Hard
Goodbyes: My Father Movie Review:
Like
Scout in “To Kill a Mockingbird,” a youngster
takes center stage in “Hard Goodbyes: My Father.”
This time, instead of a daughter, it’s a devoted son
who idolizes the father, but with similar heart-tugging
results. Giorgos Karayannis, as 10 year-old Elias, is a
marvel in this touching Greek drama directed and written
by Penny Panayotopoulou. With his stern facial expressions
and wiry body language, this talented lad won my admiration
for carrying an entire movie on his tiny shoulders. On second
thought, that’s not a fair statement. The other cast
members also deliver excellent performances, but little
Karayannis appears in practically every scene and I couldn’t
take my eyes off him.
Elias
loves to play with his often absent father (Stelios Mainas)
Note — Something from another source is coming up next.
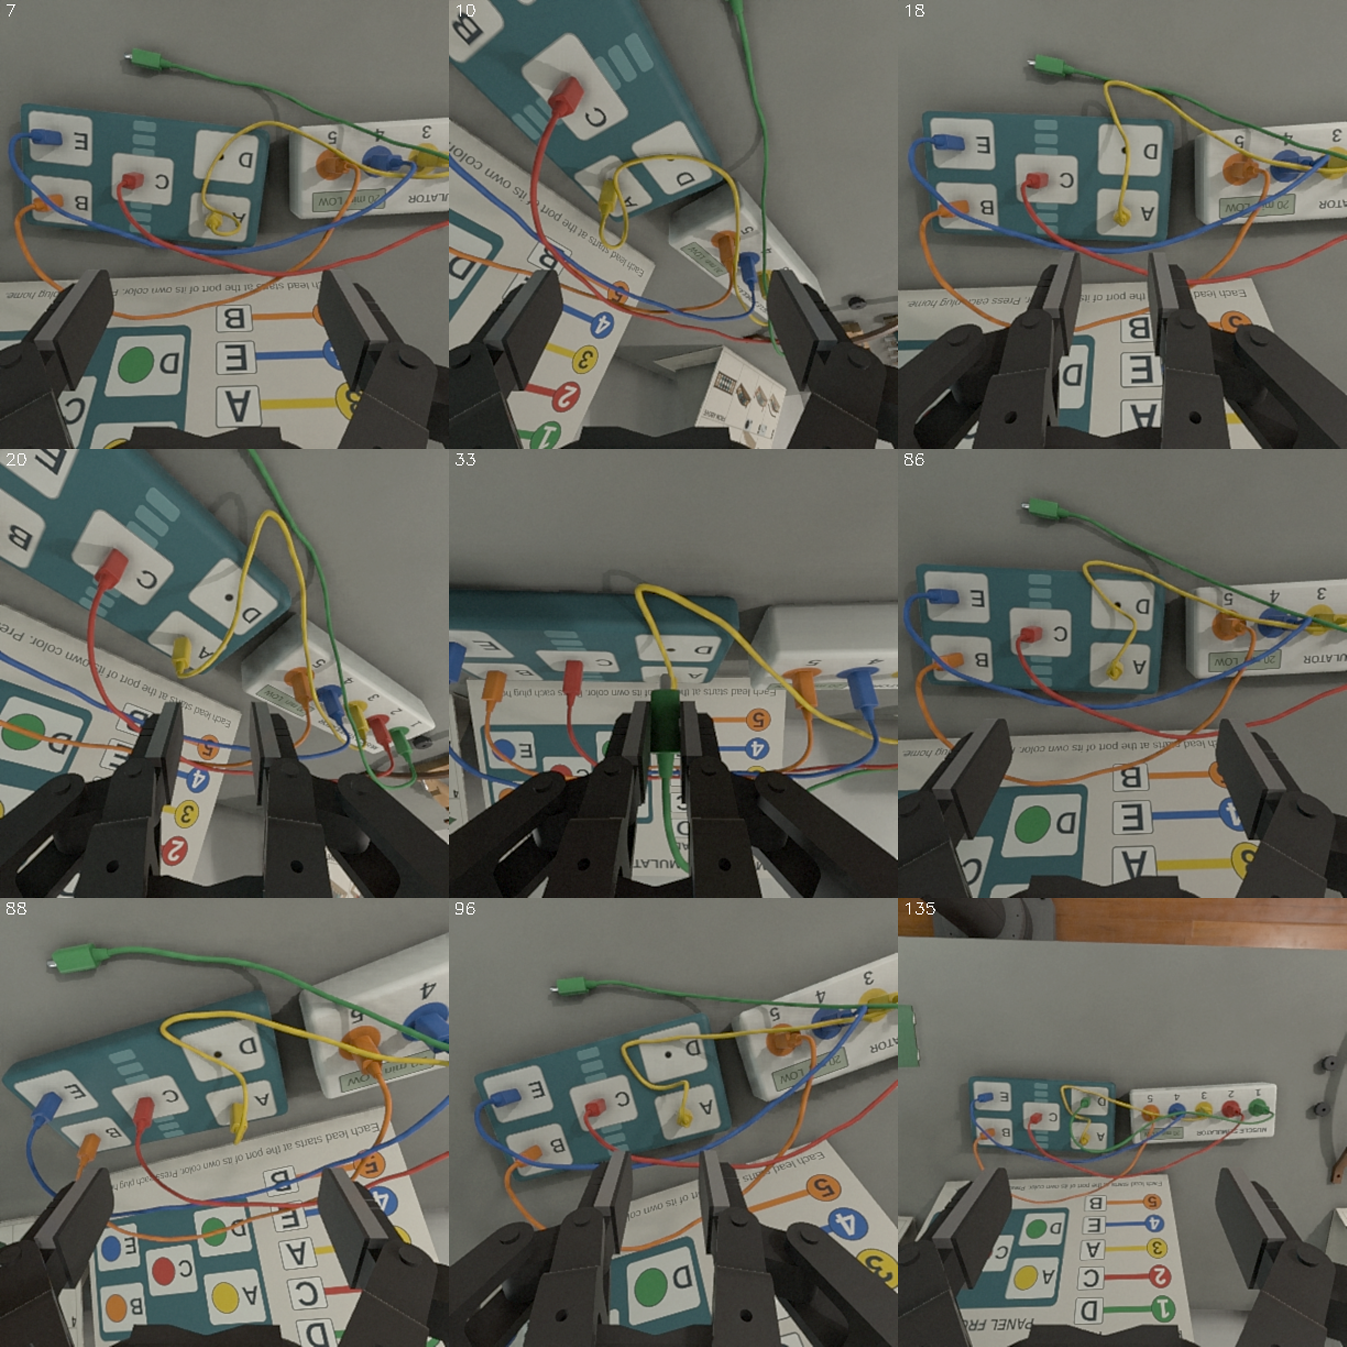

and looks forward to the chocolate bars his dad brings him
upon returning from various sales trips. The film takes
place in 1969, so Elias gets excited while talking with
his father about the upcoming moon landing and enjoys listening
to him read from the works of Jules Verne. He hates it when
his mom (Ioanna Tsirigouli) argues with his dad -- almost
as much as when his father leaves to take care of his sales
route.
In a
couple of delightful sequences at the beginning of the film,
director Panayotopoulou does a masterful job of establishing
the close relationship between Elias and his father. I think
that’s one reason we accept the boy’s extremely
bizarre behavior after being told he will never see his
father again. (Karayannis’ convincing acting is the
other reason.) Refusing to believe his father is gone forever,
Elias enters a world of his own – and this part of
the movie emerges as the most effective depiction of denial
I’ve ever seen on film. The boy’s mother, big
brother (Christos Bougiotas), and godfather/uncle (Christos
Stergiogiou) do everything they can think of to bring Elias
back into the world of reality, but to no avail.
However,
on the night of the televised moon landing, everything changes
for Elias. He and his father had promised each other they
would watch this broadcast together -- and they do, in a
strange way. Of course, I can’t reveal how, but I
will tell you it’s a stunner.
In describing
why she decided to make such a unique movie, filmmaker Panayotopoulou
says, “I made this film because I felt real pain for
all those things we lose as we grow up, pain that I wanted
to soothe by telling a story. I created a real hero out
of an innocent little person whose longing would lead him
to free himself from every adult pact with everyday life,
taking the giant step, the first in his life, to rocket
to the stars, there where gravity would no longer have any
importance.”
I’m
not surprised this movie won the Interfaith Award at the
2004 St. Louis International Film Festival. The award recognizes
a film for “its artistic merit, contribution to the
understanding of the human condition and recognition of
ethical, social and spiritual values.”
“Hard
Goodbyes: My Father” certainly deserves such an honor.